Medicine-containing serum is collected from animals fed with TCM after a certain period of time. This TCM serum method mimics the genuine route of TCM to take effects in vivo and thus provides more information about the pharmacological role of TCM. We adopted this method and demonstrated that in liver Bel-7402 cells, 10% JZN-containing serum significantly increases the mRNA expression of LDL-R, HMG-CoAR, and CYP7A1. Since it is crucial to observe the efficacy of different time points of JZN-containing serum to further determine which point in time to extract and separate the serum-containing material. According to the reported drug metabolism in vivo, about 80 percent reported that the process of drug metabolism is within two hours. So our experiments set 0, 1, 2, 4, 6 hours after administration as five time points. However, due to the complexity of endogenous components of the serum itself, if we use blank serum as a control, it will be another difficulty in determining the time points of blank serum. In this study, we use the LDL concentration in the medium calibration to ensure a consistent amount of stimulation.The maximum induction effect is achieved by 1-h JZN-containing serum for the former two molecules and by 2-h JZN-containing serum for the last one. JZN-containing serum collected after 1 h significantly reduces the mRNA expression of ACAT2. The different effects at different time points may reflect changes in effective ingredients of the plasma drug following drug uptake.

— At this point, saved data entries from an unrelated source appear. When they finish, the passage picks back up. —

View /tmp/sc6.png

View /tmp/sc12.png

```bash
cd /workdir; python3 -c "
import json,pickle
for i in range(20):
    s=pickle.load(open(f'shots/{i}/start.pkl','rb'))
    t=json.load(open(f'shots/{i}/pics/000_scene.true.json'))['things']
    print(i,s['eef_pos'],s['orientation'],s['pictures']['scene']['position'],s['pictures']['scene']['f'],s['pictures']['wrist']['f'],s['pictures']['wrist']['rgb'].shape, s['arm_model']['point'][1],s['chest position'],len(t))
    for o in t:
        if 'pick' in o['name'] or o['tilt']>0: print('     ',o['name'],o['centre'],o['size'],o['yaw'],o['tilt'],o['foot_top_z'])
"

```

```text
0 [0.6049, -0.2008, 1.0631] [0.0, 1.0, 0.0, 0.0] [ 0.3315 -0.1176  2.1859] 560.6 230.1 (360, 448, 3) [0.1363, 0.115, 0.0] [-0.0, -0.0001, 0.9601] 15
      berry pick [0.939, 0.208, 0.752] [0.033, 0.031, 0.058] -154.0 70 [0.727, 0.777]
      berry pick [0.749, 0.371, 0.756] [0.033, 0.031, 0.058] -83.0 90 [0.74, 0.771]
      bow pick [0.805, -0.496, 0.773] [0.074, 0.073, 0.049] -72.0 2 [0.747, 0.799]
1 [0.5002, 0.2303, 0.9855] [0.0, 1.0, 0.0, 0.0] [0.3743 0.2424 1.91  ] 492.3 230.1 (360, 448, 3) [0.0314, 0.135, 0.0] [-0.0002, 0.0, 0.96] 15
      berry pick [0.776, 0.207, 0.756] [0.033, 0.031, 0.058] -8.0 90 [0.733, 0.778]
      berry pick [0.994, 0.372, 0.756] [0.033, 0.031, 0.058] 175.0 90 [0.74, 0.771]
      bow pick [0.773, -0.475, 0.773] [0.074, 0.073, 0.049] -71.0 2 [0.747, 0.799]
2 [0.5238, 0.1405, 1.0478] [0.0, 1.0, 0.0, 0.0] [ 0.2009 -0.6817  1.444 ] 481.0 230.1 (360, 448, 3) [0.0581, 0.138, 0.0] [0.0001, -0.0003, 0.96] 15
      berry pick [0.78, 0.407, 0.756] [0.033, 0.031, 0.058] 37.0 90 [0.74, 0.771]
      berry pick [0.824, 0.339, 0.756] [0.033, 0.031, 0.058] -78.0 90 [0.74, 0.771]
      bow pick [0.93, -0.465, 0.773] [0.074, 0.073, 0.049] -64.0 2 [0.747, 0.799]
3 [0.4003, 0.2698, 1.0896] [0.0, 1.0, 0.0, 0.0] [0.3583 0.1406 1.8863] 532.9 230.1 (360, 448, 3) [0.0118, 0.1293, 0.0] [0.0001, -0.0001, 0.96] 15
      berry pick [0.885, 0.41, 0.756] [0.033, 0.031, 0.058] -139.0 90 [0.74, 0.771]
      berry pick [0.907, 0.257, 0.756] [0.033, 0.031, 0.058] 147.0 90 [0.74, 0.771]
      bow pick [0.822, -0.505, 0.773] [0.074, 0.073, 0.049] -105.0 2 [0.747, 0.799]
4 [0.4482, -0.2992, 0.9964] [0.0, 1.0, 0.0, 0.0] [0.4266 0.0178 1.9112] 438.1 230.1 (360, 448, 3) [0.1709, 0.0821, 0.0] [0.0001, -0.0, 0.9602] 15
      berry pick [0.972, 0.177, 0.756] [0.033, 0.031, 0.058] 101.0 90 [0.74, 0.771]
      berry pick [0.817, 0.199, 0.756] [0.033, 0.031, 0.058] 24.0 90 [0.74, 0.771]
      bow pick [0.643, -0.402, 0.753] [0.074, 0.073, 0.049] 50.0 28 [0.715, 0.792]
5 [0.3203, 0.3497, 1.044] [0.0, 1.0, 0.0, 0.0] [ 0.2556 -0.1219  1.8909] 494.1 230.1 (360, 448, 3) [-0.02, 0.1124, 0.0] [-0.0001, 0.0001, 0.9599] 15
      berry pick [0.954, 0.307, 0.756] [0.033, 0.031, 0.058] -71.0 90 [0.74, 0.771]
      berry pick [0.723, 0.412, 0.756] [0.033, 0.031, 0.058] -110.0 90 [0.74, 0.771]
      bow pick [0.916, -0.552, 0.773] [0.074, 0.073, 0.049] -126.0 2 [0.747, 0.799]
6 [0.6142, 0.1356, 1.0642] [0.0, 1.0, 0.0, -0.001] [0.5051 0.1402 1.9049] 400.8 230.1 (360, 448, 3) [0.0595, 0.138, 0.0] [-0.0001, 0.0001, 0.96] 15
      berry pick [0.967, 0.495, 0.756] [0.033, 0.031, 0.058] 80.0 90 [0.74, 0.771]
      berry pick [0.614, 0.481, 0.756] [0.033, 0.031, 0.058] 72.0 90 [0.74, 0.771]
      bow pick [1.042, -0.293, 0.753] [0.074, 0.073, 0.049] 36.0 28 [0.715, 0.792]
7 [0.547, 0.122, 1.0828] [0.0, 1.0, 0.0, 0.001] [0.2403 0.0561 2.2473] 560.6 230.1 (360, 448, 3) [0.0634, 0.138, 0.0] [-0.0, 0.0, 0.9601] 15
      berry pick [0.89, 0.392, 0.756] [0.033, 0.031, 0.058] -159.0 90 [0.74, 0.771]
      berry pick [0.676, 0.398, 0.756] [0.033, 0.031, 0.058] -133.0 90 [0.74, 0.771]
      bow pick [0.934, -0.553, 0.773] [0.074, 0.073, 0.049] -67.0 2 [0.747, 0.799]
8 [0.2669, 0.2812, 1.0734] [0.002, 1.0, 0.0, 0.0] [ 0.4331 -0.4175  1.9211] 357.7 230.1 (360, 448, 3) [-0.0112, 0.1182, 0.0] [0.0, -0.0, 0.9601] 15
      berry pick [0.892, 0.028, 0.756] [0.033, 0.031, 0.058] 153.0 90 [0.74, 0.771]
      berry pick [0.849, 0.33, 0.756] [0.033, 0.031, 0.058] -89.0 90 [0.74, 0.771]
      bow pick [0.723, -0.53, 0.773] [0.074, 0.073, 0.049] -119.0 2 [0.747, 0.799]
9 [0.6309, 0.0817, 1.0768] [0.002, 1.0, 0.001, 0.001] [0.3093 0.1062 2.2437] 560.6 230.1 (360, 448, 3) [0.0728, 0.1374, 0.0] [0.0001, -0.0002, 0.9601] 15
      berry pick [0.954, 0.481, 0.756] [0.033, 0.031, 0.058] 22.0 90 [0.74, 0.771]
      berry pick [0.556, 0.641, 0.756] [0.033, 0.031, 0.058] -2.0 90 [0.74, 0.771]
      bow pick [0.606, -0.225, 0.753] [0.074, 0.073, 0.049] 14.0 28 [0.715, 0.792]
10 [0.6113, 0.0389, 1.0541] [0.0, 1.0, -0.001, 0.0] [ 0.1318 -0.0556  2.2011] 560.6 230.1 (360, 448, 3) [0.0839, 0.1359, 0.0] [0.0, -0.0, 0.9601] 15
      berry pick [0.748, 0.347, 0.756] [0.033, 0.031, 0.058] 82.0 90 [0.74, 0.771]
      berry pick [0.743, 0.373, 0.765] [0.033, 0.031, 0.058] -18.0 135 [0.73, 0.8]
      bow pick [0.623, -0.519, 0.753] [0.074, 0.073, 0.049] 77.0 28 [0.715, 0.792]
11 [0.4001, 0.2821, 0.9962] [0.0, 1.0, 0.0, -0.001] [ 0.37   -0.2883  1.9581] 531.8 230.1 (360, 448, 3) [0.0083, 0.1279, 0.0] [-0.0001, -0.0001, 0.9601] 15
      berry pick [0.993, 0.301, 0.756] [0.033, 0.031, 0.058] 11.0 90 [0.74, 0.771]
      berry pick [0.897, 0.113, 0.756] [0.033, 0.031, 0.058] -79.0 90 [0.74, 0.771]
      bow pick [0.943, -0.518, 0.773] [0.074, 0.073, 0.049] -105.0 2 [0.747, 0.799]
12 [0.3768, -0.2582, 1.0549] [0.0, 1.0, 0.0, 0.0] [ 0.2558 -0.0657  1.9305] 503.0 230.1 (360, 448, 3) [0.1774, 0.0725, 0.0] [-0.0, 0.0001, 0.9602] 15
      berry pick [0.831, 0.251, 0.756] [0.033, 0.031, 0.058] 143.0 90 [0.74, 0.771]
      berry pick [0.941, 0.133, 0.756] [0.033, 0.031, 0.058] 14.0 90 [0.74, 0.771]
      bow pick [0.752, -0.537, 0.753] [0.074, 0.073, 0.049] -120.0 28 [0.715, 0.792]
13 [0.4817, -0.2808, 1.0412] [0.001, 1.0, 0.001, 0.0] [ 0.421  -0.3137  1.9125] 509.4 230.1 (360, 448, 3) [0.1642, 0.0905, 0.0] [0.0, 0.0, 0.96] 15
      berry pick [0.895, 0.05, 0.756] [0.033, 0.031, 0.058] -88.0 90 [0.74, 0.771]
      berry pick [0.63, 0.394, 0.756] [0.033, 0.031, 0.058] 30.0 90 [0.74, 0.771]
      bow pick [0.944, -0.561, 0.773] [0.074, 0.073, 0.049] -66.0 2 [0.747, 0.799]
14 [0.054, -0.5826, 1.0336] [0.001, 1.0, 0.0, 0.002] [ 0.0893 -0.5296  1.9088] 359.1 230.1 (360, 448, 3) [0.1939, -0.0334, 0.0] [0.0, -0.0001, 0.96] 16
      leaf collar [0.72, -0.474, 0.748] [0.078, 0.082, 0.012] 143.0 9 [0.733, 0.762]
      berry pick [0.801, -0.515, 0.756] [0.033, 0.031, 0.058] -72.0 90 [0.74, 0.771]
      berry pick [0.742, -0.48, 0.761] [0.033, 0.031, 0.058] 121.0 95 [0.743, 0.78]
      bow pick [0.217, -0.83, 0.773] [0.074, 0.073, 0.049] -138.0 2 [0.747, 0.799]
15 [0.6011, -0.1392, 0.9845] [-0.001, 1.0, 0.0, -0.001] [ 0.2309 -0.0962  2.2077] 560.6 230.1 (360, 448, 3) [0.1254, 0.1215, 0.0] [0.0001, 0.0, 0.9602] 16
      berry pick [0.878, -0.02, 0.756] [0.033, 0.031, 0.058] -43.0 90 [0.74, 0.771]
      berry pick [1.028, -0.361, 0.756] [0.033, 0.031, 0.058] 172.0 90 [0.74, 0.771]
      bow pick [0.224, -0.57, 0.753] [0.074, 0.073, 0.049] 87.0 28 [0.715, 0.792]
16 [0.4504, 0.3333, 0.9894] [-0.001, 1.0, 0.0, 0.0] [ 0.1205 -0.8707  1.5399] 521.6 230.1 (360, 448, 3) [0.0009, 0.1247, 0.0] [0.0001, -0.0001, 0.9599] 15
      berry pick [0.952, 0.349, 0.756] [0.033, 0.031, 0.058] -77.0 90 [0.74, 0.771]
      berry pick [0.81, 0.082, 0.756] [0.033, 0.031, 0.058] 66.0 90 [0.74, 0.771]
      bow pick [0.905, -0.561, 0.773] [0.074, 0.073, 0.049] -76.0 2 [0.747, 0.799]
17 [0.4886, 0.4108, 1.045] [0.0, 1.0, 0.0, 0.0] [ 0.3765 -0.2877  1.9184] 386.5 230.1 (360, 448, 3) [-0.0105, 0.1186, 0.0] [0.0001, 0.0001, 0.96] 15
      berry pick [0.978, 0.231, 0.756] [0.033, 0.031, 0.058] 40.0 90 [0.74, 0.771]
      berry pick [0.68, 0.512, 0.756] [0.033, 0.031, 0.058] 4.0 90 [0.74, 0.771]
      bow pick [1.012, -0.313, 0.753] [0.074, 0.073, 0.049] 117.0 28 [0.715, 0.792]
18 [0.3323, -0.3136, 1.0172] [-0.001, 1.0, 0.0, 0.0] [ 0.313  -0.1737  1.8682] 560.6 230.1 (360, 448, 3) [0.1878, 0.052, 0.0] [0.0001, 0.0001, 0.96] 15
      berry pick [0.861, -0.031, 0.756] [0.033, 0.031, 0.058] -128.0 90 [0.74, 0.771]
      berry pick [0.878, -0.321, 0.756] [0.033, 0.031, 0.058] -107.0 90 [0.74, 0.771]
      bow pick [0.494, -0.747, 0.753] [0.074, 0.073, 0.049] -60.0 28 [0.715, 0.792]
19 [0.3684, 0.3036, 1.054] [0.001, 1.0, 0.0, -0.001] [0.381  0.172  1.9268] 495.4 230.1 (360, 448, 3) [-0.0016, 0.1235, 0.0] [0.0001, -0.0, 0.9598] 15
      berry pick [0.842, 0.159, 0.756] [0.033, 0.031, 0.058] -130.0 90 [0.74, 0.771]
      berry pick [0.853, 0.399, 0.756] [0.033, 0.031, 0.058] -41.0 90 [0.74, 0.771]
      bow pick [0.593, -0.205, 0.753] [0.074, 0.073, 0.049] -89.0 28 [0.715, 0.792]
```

Cholesterol absorption and synthesis are negatively regulated by their end products. When cholesterol levels are low (e.g., when treated with Atorvastatin), the transcription factor SREBP is activated and triggers the transcription of LDL-R and HMG-CoAR [30]. The dominant regulator of CYP7A1 transcription is liver X receptor α (LXRα), a sterol-dependent nuclear receptor [31, 32]. The LXR response element DR4 has been found to interact with the promoter region of CYP7A1 in human and mice [33]. The current study suggested that JZN-containing serum increases the mRNA levels of LDL-R, HMG-CoAR, and CYP7A1 through the SREBP and LXR transcription pathways.

In this study, all four major components of JZN, stilbene glycoside, nuciferine, hyperin, and chrysophanol, significantly increase the mRNA and protein expression of LDL-R and HMG-CoAR and significantly reduce the mRNA and protein expression of ACAT2. Hyperin and chrysophanol also significantly increase the mRNA expression of CYP7A1. In addition, stilbene glycoside increases the surface expression of LDL-R as well as the surface binding and internalization of LDL. Our results showed that the components of JZN may exert lipid-lowering effects by increasing the surface expression and activity of LDL-R in liver cells, inhibiting intracellular cholesterol synthesis, increasing the conversion of cholesterol into bile acid, and reducing ACAT2-mediated cholesterol esterification. Our study suggested that these four components of JZN are promising candidates for developing new medications to treat hyperlipidemia and related diseases.